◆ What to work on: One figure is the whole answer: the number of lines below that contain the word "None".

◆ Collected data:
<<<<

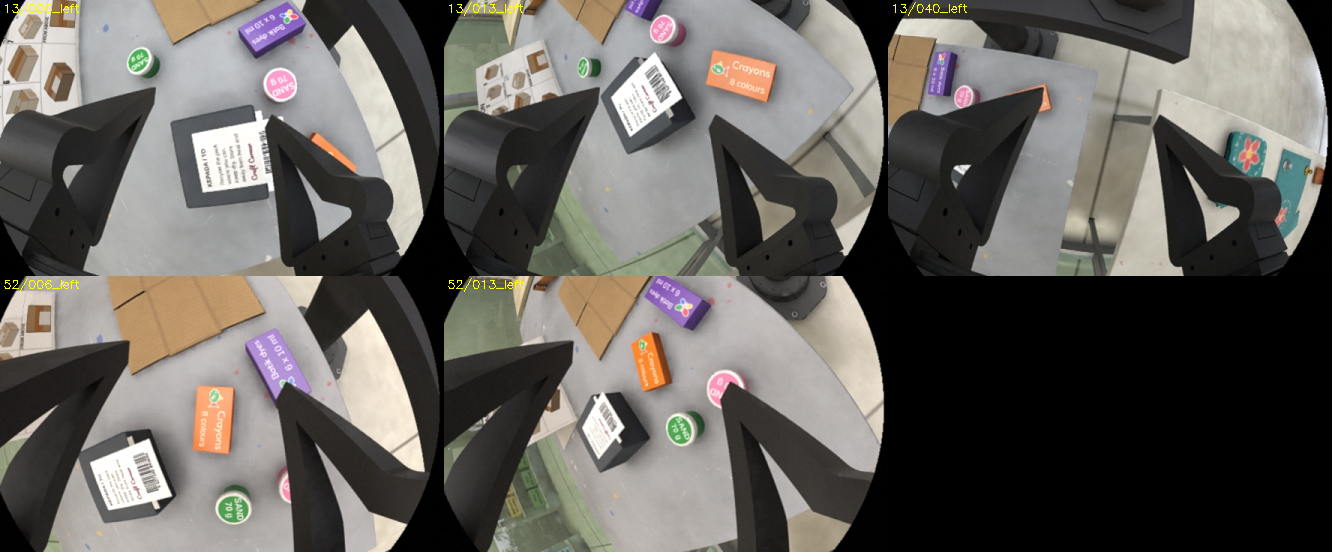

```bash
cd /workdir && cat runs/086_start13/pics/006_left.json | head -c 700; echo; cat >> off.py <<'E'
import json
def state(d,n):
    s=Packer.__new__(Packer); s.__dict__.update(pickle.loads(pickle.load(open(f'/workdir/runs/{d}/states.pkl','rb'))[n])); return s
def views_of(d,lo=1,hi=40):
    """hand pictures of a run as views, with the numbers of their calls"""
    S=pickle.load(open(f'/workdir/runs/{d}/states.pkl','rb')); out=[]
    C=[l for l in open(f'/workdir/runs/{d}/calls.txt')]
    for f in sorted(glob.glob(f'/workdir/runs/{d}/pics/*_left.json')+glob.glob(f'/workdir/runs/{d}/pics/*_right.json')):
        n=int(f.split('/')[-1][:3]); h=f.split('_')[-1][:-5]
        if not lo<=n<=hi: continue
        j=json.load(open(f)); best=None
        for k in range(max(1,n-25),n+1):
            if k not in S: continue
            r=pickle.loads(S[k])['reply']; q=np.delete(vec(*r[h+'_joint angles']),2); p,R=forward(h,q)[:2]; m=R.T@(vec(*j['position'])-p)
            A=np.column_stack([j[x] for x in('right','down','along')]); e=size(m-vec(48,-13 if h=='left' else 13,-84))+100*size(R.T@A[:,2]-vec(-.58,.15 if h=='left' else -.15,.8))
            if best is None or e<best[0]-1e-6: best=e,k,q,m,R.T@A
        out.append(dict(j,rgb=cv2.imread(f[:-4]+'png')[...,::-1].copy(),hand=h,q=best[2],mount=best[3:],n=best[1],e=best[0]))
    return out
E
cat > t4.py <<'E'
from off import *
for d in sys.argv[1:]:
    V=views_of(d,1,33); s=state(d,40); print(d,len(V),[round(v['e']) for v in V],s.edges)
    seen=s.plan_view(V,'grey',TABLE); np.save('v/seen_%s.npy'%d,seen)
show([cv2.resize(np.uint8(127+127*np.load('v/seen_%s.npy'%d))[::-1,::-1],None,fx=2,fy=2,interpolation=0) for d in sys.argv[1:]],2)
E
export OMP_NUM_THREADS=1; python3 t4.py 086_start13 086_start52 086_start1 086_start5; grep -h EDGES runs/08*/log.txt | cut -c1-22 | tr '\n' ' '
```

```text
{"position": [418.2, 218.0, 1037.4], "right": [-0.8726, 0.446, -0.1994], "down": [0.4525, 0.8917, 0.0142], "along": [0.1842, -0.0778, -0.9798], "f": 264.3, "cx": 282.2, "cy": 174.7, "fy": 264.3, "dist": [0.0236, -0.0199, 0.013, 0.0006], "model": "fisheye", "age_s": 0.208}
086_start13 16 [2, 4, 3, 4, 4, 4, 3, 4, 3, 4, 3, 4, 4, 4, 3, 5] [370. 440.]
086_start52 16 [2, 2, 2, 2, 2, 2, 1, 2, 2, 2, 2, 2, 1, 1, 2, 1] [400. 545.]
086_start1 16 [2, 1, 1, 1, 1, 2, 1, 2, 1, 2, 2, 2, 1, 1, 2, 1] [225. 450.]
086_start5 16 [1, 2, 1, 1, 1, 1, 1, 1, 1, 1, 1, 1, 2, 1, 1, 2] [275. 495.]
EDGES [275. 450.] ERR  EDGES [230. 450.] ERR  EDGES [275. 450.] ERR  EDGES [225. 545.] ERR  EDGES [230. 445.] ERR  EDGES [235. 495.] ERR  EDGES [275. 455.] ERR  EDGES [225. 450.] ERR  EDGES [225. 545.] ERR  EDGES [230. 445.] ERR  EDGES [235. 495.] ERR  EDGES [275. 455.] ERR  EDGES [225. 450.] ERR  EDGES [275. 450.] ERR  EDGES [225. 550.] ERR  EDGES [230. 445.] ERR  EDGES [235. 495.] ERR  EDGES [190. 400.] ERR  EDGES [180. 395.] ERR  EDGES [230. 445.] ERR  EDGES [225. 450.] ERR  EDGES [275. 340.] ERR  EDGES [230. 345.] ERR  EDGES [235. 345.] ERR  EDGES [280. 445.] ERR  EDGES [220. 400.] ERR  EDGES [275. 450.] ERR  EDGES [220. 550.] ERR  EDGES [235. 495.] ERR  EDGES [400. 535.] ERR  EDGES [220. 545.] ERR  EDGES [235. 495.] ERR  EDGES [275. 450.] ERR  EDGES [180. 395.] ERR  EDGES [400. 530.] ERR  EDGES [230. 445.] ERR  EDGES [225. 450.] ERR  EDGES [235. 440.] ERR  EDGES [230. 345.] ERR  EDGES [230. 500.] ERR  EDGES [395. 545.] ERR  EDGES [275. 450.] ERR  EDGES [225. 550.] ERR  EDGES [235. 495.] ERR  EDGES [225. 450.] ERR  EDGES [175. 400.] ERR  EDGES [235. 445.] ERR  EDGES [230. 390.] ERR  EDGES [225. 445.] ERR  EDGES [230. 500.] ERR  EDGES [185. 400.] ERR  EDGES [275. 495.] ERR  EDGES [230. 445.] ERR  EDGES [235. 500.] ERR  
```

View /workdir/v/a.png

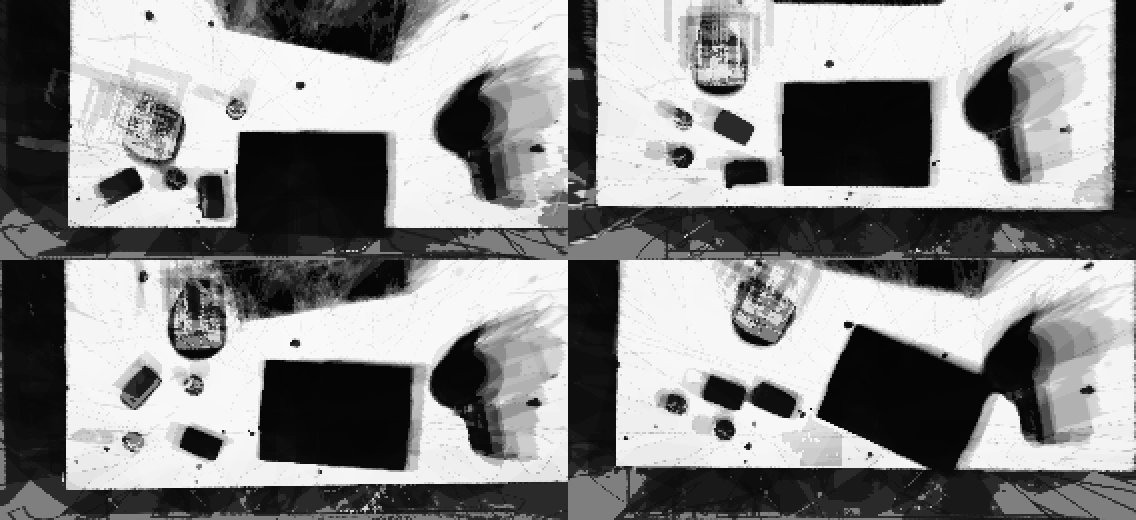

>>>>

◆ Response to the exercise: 3